Mais selon les différentes intentions exprimées par les uns et les autres, aucun sujet ne serait tabou. Histoire d’embarquer ou de rassurer certains camps qui tiennent à ce que les questions considérées jusque-là comme celles qui fâchent soient mise sur la table : pour eux, il faut refonder la Mauritanie sur d’autres bases. Il faut oser donc se parler les yeux dans les yeux, mettre tout en question mais sans passion. C’est peut-être pourquoi la feuille de route concoctée au début du processus par les acteurs politiques va-t-elle être réactualisée. Elle avait été, semble-t-il, conçue dans la précipitation, certains acteurs politiques de l’opposition n’y étant pas représentés.

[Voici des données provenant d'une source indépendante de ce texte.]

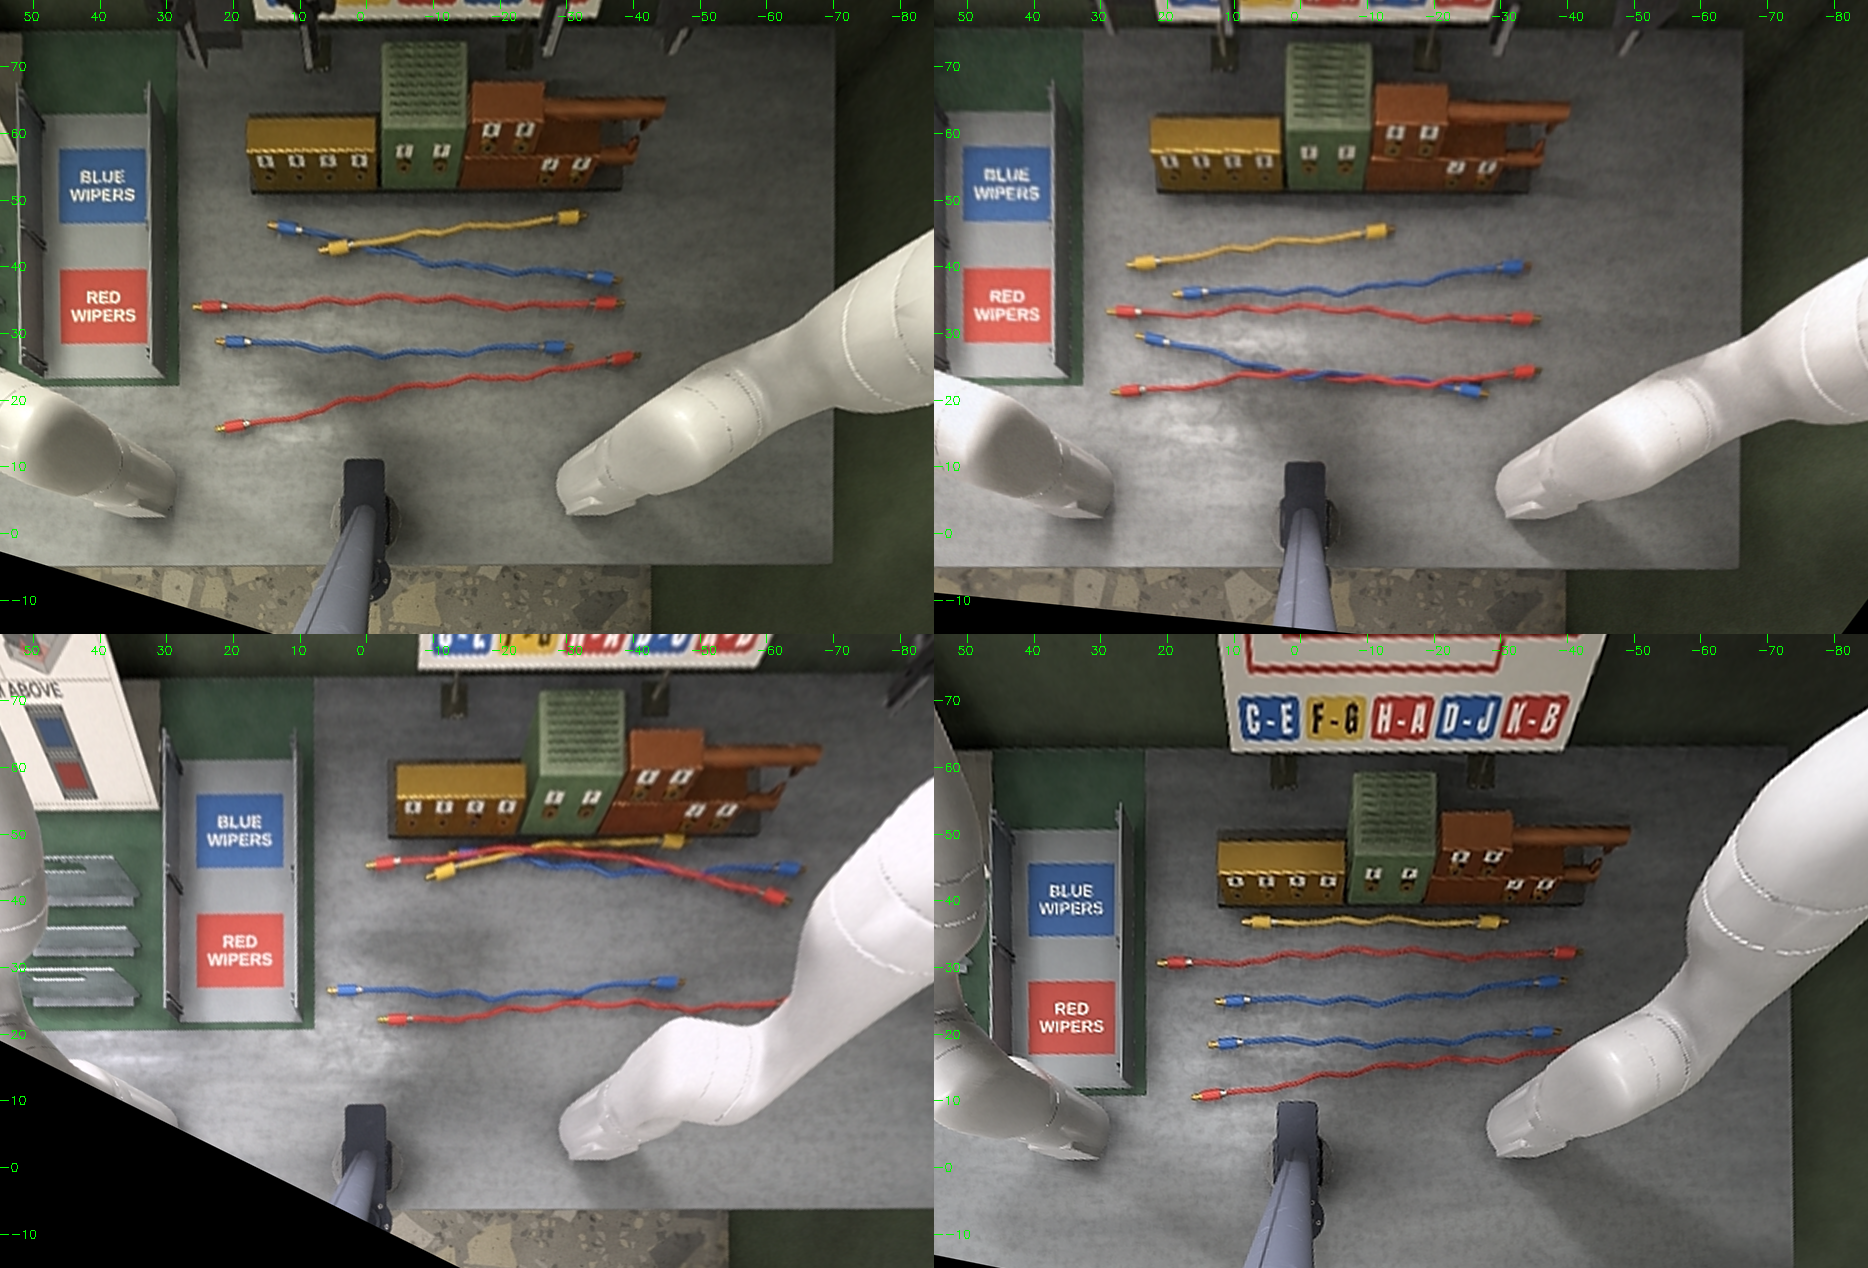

Cela dit et même si ceux-ci et d’autres de la Société civile s’estiment écartés par ceux qui ont enclenché le processus, des confidences renseignent que personne ne sera laissé en rade. Pourvu qu’on fasse un bon tri ! On se rappelle que lors des dialogues d’Ould Abdel Aziz, le vocable « Société civile » avait servi de fourretout pour coopter des individus et organisations qui n’avaient rien à faire dans ces conclaves, sauf y semer la diversion et la zizanie. On se rappelle  aussi des réactions hostiles au discours prononcé par le président Balas au Palais des congrès lors de la cérémonie d’ouverture du deuxième dialogue. Il avait fallu l’intervention d’Ould Abdel Aziz en personne pour permettre à Balas de poursuivre son propos. L’homme avait évoqué le passif humanitaire et l’urgence de le régler. Des esprits étroits avaient alors poussé une bronca pour protester. On connaît la suite avec les candidatures à leadership négro-africain et haratine de Kane Hamidou Baba et de Biram Dah Abeid qui non seulement dénoncent l’«exclusion  de la composante noire par le système » aux gouvernes du pays depuis son indépendance mais reflètent surtout un malaise et une grande méfiance entre les composantes nationales.

 

Un second souffle ?

Espérons que tous ces comportements resteront derrière nous : la Mauritanie a besoin d’avancer. Et l’homme que le président de la République a choisi pour présider le comité préparatoire de ces concertations dispose des atouts nécessaires. En plus de connaître les acteurs politiques qui l’environnent, Ould Waghf maîtrise également les enjeux et le contexte du pays. C’est pourquoi sa désignation n’a pas suscité de contestations au sein de l’opposition. Celle-ci avait réclamé l’implication du président de la République pour la mise en œuvre des recommandations des concertations. À en croire certaines confidences, l’homme a fait montre de bonnes dispositions lors de la cérémonie de lancement du comité préparatoire. Il mesure toute la confiance que le président Ghazwani place en lui, quelques mois avant d’importantes échéances électorales qui ressemblent fort une espèce d’élection de mi-mandat. Elles interviendront de fait à la veille de la présidentielle 2024. Du coup, les concertations qui se tiendront sous peu pourraient redorer le blason du pouvoir empêtré dans la gestion délicate du fameux Dossier de la décennie qui mit à si rude épreuve son prédécesseur mais également de la pandémie COVID 19 et de la situation sociale difficile des démunis. Le combat contre la gabegie, son cheval de bataille, n’a pas porté ses fruits, la deuxième pandémie persiste – pour ne pas dire s’accélère – en dépit des belles intentions proclamées par le Palais et le gouvernement. Le Président n’a pas réussi à se passer des hommes usés par son ex-alter ego dont le régime est jeté aux gémonies depuis fin Décembre 2019. Malgré les efforts affichés par les autorités, les prix des produits de base ne cessent d’augmenter, mettant à cran les couches défavorisées, tandis que les « mauritaniens d’en haut » – son oligarchie… – se la coulent belle en des villas somptueuses poussant comme des champignons dans les quartiers cossus de Tevragh Zeïna qu’on devrait rebaptiser Dubaï et en de véritables limousines dans les rues dudit quartier. En acceptant, dans ce contexte, d’engager le dialogue après de longues hésitations, le pouvoir pourrait occuper l’opinion pendant des jours, voire des semaines, jugent certains observateurs. Et donc souffler un peu, en quelque sorte.